Another larger vacuum hose is for the PCV Valve, Valve is located on the top of the drivers side valve cover, has a larger rubber hose attached, check it, this PCV Valve should be replaced every 3 or 4 oil changes

There is a spring on the throttle plate that holds it closed, if it gets loose or breaks then higher RPMs as thottle is pulled open

There is an IAC(idle air control) Valve near the throttle, its an air valve the computer uses to set idle RPMs, its possible for it to fail open, this would cause high RPMs, the 1,500-2,000 area if you have a tachometer

Fuel pump wouldn't cause high RPMs, not sure what they were thinking
Or a dirty fuel filter

Failing or clogged Cat converter would cause loss of power, not higher RPMs

Find another shop
Reminds me of a funny line in several movies and TV shows
"A friend recommended you"

"you just 'think' he's your friend, he's not if he recommended me"
 
Last edited:
Welcome to the site. Lots of good folks on here and they won't steer you wrong.
 
My two cents. Buy an ODBI code reader and a vacuum gauge.
The code reader will tell you why the check engine light is on.
The vacuum gauge is a great diagnostic tool.
As said above, this sounds like a vacuum leak.
Get on YouTube and look for videos showing how to find vacuum leaks, it is not hard to do.
 
X2 on the fuel pressure regulator. Not an expensive part and very easy to replace. But, as you can tell from all the good advice above, cars are complicated, it would be good to have someone with experience assist 'on the spot'.
 
Chloe,

Pull the trouble codes.

Definitely look for a vacuum leak, replacing all your vacuum lines may cost about $20 ..)

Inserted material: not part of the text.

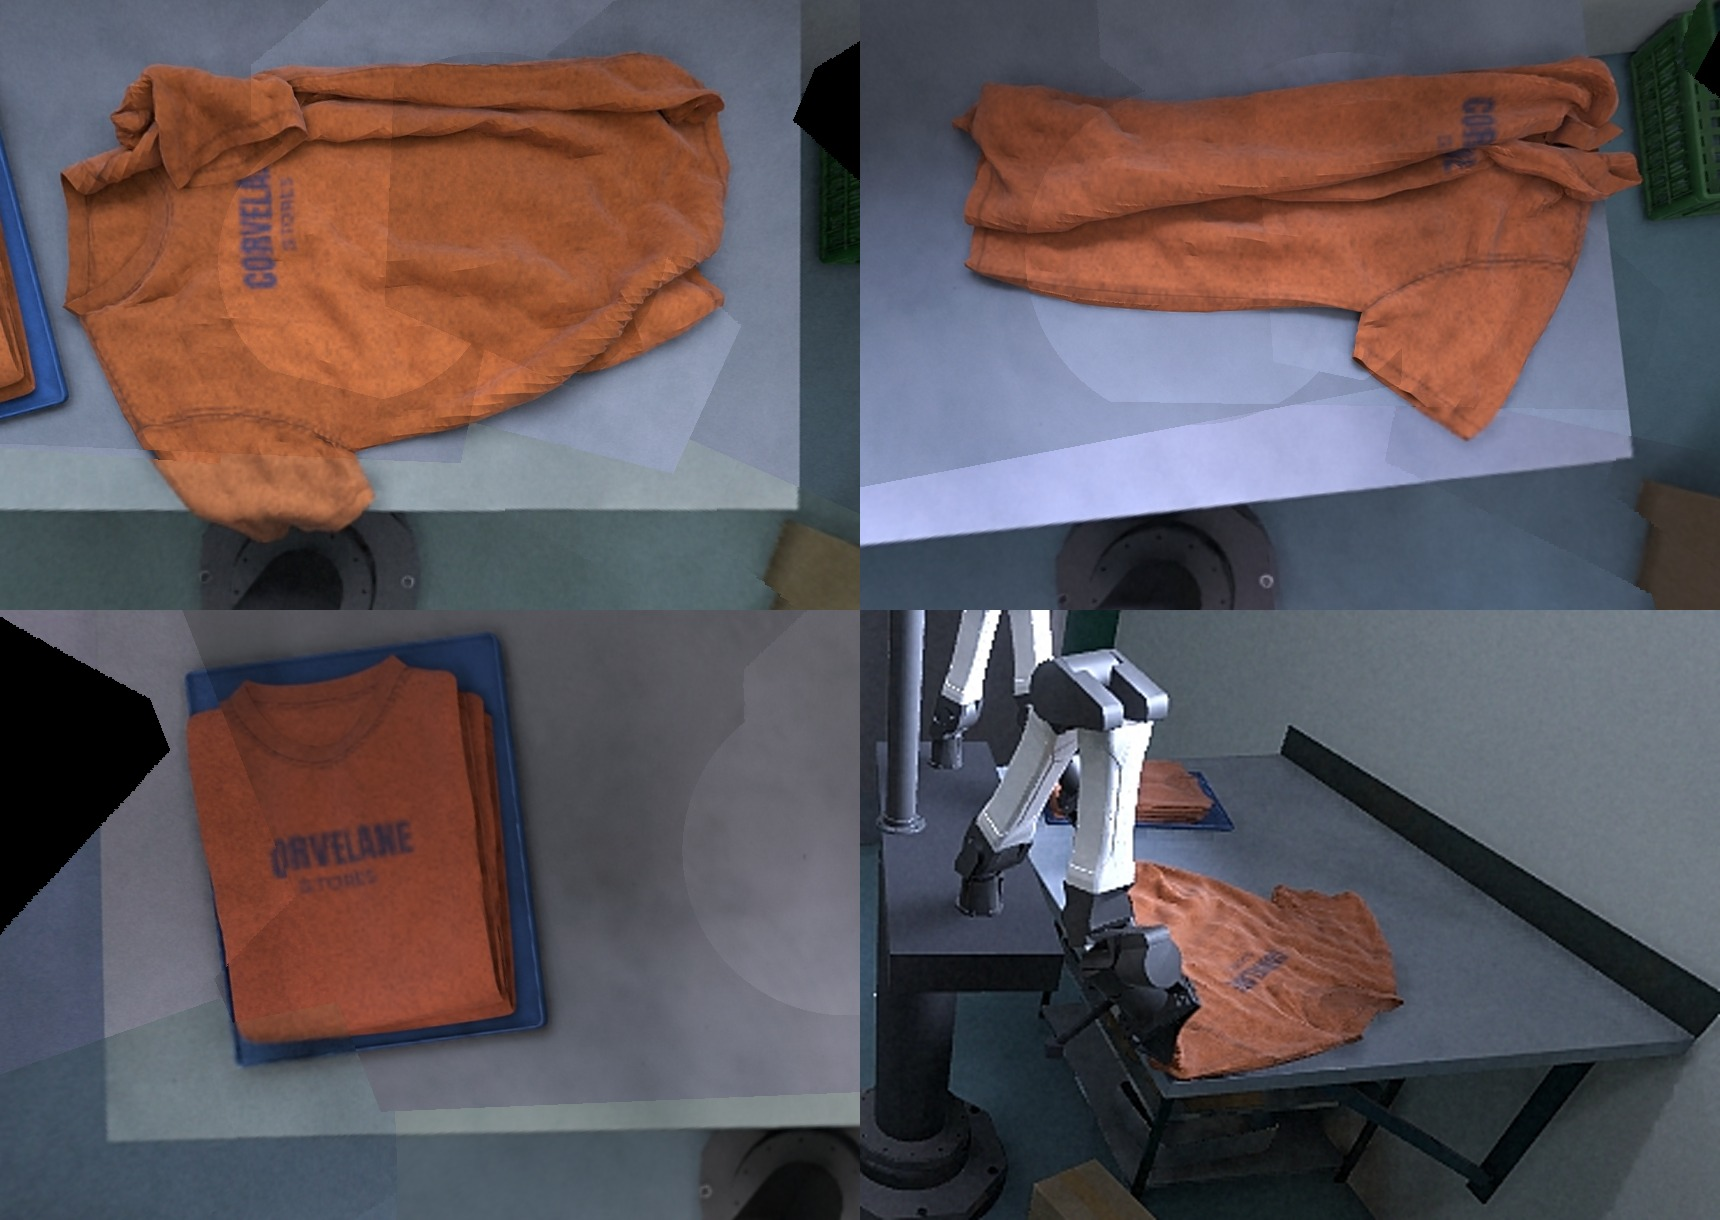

The check engine light will turn on every equivilent of 50,000 engine miles. It is computed by the computer and it's intent is to alert the operator to install a new catalytic converter...is doesn't mean that you need one. Solution is to reset the computer to clear it (if that's why it's on).

To reset your computer, you simply disconnect the negative battery terminal for 5 minutes (do it for 10 minutes).